Mais même si Poutine quitte l’arène politique, un nouveau dirigeant du FSB arrivera au pouvoir et gouvernera la Russie pendant les 25 prochaines années. Supposer que le FSB, en tant que département, donnera le contrôle de la Russie, qui gouverne depuis 25 ans avec un grand bénéfice pour elle-même, aux mains de quelqu’un d’autre, signifie perdre le sens de la réalité. Je vous exhorte à ne pas le faire.

Mais peut-être y a-t-il d’autres circonstances qui peuvent forcer la Russie à arrêter la guerre ?

Bien sûr, il y en a. Et ils étaient tous les deux en mars 2014 et en février 2022. Ils sont encore disponibles aujourd’hui : fermer le ciel au-dessus de l’Ukraine par les forces de l’OTAN (avec la participation des États-Unis ou sans la participation des États-Unis) ; transfert de types d’armes modernes vers l’Ukraine, y compris des missiles à longue portée ; autorisation des alliés de frapper le territoire ennemi avec ces armes, y compris Moscou ou même à partir de Moscou. Parce que la Russie est un pays d’une ville dans laquelle tout est concentré, et cette ville ne sait toujours pas qu’il y a une guerre contre l’Ukraine, que la Russie a déclenchée. Les habitants de cette ville vont au cinéma et au théâtre, aux expositions et aux concerts, dans les restaurants et les cafés, vont se reposer à l’étranger. Et lorsque vous leur interrogez sur la guerre en Ukraine, ils sont sincèrement surpris et expliquent qu’il n’y a pas de guerre, parce que ce qui se passe en Ukraine n’affecte pas du tout leur vie.

Il n’y a pas d’autre scénario pour la fin de cette guerre.

C’est le moment de poser une question sur les termes.
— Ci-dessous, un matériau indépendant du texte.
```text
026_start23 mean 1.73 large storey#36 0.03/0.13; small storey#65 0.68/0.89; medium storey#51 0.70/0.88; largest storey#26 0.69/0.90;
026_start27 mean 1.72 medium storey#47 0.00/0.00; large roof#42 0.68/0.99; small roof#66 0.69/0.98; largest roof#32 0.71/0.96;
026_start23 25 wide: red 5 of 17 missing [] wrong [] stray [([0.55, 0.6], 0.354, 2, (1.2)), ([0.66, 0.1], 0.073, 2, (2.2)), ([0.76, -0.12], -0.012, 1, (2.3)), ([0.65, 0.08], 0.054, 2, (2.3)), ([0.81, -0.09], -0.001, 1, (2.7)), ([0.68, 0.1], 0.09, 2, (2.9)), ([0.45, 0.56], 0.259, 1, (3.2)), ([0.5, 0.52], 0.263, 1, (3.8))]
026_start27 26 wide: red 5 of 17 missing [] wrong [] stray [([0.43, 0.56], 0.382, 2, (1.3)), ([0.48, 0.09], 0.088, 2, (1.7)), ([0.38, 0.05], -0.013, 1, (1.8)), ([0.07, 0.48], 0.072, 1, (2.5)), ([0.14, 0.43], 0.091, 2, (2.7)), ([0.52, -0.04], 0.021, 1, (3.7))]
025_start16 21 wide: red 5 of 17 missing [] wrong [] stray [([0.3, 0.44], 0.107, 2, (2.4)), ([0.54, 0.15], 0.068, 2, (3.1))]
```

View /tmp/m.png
Le nouveau chancelier allemand Friedrich Merz a récemment prononcé une phrase que nous attendons tous depuis longtemps, et que le nouveau dirigeant de l’Allemagne aurait pu et aurait dû dire à un moment donné : « L’Allemagne est de retour ». Mais pour que cette phrase en Europe semble économe, pas menaçante, il devait s’écouler 80 ans depuis la défaite de l’Allemagne pendant la Seconde Guerre mondiale. 80 ans, au cours desquels l’Allemagne s’est repentie et se repent de ses crimes contre l’humanité.

Je suis sûr que la Russie puisse avoir un avenir si elle abandonne l’agression et les ambitions impériales pour toujours, et reconnaît qu’elle n’est qu’un grand pays riche en minéraux, et que son peuple est un peuple ordinaire, pas exceptionnel et pas grand. Mais cet avenir viendra à la Russie 80 ans après la fin de la guerre russo-ukrainienne (ou russo-européenne) ; après que la Russie se soit repentie des crimes qu’elle a commis contre ses voisins ; après le décès des derniers participants et témoins oculaires de la dernière guerre. C’est ainsi que fonctionne la mémoire humaine. Ne l’empêchons pas de se souvenir et de ne pas pardonner.